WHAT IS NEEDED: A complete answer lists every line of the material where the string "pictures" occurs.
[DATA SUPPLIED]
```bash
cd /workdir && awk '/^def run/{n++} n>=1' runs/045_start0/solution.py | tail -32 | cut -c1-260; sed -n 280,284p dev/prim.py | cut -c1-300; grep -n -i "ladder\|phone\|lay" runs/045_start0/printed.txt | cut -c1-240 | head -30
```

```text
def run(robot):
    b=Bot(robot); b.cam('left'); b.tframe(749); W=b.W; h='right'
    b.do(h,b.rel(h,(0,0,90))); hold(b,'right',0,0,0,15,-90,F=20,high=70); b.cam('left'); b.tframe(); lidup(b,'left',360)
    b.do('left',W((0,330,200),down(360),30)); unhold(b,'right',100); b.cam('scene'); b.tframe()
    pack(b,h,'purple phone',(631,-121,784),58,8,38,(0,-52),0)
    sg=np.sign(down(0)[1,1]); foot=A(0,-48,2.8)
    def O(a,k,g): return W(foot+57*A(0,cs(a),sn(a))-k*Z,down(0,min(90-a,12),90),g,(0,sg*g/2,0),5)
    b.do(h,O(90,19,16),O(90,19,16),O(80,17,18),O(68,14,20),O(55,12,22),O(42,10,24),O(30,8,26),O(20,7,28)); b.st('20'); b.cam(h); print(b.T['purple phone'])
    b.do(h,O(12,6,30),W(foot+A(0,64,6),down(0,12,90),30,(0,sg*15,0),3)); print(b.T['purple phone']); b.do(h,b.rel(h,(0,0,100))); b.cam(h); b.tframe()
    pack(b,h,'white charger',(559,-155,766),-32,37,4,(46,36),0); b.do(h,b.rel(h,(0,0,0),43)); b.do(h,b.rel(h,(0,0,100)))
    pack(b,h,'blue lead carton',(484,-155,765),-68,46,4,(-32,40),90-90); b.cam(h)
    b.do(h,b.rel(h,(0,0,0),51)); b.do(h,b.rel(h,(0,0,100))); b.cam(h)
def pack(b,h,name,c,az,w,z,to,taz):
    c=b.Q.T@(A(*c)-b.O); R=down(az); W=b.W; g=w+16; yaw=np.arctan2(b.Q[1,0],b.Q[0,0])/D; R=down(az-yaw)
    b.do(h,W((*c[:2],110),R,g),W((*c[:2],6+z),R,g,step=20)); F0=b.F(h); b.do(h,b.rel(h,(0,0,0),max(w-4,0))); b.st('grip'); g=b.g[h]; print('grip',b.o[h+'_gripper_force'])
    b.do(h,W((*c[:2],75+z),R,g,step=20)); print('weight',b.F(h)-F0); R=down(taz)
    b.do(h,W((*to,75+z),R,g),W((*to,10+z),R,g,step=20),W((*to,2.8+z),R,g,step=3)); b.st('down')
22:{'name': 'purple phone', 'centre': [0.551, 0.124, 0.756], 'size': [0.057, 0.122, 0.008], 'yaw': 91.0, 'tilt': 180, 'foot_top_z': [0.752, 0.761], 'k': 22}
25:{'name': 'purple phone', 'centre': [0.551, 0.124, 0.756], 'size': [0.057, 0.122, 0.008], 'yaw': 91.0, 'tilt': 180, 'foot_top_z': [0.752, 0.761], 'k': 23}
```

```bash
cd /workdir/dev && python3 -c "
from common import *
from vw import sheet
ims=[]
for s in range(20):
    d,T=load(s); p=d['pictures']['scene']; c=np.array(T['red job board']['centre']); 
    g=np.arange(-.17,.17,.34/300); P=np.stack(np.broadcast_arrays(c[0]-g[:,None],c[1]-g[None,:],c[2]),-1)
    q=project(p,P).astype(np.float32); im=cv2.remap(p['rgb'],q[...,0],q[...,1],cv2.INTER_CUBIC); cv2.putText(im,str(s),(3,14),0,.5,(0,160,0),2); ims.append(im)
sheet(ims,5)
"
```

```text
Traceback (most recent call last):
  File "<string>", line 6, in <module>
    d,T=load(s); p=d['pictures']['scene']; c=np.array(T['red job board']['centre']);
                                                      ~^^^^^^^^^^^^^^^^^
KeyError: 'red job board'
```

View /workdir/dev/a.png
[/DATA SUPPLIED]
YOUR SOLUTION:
    d,T=load(s); p=d['pictures']['scene']; c=np.array(T['red job board']['centre']); 
    d,T=load(s); p=d['pictures']['scene']; c=np.array(T['red job board']['centre']);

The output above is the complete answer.